The first non-avian dinosaur from Changma Basin
Jian changmaensis Zhou, Lamanna, Poust, Li, You & O'Connor, 2026 is a microraptorine dromaeosaurid — a small feathered theropod in the same subfamily as Microraptor — from the Xiagou Formation of Changma Basin, Gansu Province, northwestern China. 1 The paper appeared in the Annals of Carnegie Museum on June 4, 2026.
The holotype (GSGM-D050) is an articulated partial left pectoral girdle and forelimb — scapulocoracoid, humerus, radius, and ulna — recovered from Lower Cretaceous deposits estimated at approximately 120 million years old (early Aptian). The carpus and hand are missing. 1
Three anatomical features distinguish it from all other known microraptorines. The coracoid is proportionally the longest in the subfamily — about 36% of humerus length — beating every previously measured microraptorine. The humeral distal condyles are developed on the cranial (front-facing) surface, a configuration otherwise seen in Erlikosaurus and modern birds but rare in dromaeosaurids. The proximal radius carries a well-developed foramen on its ventral face. Phylogenetically, Jian falls in a polytomous subclade with Hesperonychus, Microraptor, and Zhongjianosaurus. 1
The geographic context is what makes this find notable. Changma Basin had previously yielded bird fossils almost exclusively — specimens dominated by Gansus yumenensis, an early ornithuromorph — but no non-avian dinosaur skeletal material had been confirmed there before. The authors note the Changma fauna closely parallels the Sihedang locality of the Jehol Group in western Liaoning, both assemblages dominated by ornithuromorph birds and microraptorine dromaeosaurids, and suggest that similarity reflects shared paleoenvironment rather than temporal coincidence. Jian sits roughly 2,000 km west of the Jehol Group outcrops, extending the confirmed early Aptian range of microraptorines across a much wider corridor of northwestern China than previously documented. 1 No conservation status applies to fossil taxa. The paper is open access.
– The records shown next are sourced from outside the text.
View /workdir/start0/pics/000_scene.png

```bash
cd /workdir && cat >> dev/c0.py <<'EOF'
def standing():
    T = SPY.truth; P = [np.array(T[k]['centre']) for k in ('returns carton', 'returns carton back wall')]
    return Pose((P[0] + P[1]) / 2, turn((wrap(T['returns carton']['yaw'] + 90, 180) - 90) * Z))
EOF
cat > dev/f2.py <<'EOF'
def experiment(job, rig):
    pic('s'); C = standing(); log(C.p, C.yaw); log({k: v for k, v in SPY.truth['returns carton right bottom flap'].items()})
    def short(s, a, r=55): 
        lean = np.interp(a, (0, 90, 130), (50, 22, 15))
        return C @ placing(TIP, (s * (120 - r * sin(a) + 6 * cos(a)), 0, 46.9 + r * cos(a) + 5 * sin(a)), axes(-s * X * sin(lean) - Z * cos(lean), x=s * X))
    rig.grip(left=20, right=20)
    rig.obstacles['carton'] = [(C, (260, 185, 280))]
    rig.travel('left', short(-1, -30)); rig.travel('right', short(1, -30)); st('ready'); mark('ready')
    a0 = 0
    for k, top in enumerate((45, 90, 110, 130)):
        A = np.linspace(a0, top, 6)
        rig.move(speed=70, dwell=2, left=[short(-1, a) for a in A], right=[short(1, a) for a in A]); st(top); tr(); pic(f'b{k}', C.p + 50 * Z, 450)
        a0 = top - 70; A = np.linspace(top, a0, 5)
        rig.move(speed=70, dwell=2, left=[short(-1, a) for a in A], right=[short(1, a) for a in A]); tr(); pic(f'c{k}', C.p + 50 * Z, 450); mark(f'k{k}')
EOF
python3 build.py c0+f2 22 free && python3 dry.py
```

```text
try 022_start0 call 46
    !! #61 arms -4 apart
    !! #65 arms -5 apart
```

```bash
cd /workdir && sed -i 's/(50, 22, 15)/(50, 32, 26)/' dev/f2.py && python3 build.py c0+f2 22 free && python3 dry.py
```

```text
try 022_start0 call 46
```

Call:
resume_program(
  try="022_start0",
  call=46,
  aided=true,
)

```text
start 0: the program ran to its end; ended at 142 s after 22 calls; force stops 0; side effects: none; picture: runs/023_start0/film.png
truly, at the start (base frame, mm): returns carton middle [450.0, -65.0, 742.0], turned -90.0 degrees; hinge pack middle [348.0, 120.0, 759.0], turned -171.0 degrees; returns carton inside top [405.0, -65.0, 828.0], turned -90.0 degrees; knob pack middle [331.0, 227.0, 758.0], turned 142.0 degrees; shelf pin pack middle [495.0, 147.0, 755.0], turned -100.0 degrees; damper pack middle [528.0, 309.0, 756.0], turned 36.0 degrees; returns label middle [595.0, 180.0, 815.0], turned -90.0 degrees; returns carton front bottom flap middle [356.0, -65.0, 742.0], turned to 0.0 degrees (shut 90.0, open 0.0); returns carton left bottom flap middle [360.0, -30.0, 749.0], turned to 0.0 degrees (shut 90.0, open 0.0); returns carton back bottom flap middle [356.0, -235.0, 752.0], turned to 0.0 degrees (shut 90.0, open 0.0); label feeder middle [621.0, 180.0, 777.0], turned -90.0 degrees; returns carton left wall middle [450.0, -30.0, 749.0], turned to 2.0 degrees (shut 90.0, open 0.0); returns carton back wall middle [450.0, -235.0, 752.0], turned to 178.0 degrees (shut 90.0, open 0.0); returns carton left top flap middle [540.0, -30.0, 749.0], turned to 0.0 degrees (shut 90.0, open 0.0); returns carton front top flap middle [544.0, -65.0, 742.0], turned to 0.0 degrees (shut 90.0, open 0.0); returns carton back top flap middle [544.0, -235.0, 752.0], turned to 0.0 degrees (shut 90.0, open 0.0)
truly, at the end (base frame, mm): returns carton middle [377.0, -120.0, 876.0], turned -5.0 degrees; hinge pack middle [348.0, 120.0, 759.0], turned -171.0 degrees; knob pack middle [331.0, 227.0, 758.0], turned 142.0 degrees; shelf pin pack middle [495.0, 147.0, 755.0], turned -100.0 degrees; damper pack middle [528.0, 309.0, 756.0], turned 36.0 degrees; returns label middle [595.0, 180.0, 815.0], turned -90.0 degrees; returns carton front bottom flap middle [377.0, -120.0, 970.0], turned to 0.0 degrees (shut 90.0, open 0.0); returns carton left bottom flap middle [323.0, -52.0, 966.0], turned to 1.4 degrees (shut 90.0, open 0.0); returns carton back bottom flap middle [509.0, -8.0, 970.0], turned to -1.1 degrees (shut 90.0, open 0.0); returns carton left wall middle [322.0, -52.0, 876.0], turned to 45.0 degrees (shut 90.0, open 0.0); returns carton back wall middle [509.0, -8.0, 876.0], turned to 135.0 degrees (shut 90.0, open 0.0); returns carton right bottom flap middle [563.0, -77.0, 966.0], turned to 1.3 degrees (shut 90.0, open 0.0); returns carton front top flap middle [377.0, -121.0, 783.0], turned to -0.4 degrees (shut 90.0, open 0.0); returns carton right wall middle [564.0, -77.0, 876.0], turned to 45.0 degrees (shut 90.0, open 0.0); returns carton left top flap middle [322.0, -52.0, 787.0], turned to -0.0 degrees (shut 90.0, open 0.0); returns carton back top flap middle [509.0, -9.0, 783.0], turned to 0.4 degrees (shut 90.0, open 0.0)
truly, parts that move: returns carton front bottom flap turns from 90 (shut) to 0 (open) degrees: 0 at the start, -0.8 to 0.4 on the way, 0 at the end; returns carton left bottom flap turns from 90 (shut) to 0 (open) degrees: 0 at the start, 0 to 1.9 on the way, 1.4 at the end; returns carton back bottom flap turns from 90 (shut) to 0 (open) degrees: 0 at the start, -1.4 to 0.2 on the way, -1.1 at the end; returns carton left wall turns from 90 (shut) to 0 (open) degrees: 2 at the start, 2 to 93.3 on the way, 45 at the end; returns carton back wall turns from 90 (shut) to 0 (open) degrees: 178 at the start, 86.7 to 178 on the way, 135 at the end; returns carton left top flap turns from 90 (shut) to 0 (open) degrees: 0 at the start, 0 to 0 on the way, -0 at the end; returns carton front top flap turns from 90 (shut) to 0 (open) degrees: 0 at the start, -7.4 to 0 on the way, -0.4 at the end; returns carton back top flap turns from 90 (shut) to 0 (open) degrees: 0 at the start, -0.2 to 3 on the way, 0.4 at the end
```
One taxonomist, one monograph, nine new species of deep-sea crustaceans
Graham J. Bird (Waikanae, New Zealand) published an 89-page monograph in Zootaxa 5824(1) revising the family Tanaellidae — a group of tanaidacean crustaceans (order Tanaidacea, class Malacostraca) that live in shelf and bathyal sediments — and named 9 new species across 5 new genera from waters around Aotearoa New Zealand and the western Ross Sea. 2

Tanaidaceans are small peracarid crustaceans — most under a few millimetres — that burrow or cling to sediment in marine environments. Tanaellidae, established in 2002, are diagnosed primarily by features of the antennule, whether females carry pleopods (abdominal swimming legs), the shape of the pleotelson (tail plate), and the structure of the uropod (tail appendage). Bird notes the family is common in New Zealand's deep-sea benthos, making up roughly 10–12% of tanaidomorph communities there, yet the taxonomy has been poorly resolved.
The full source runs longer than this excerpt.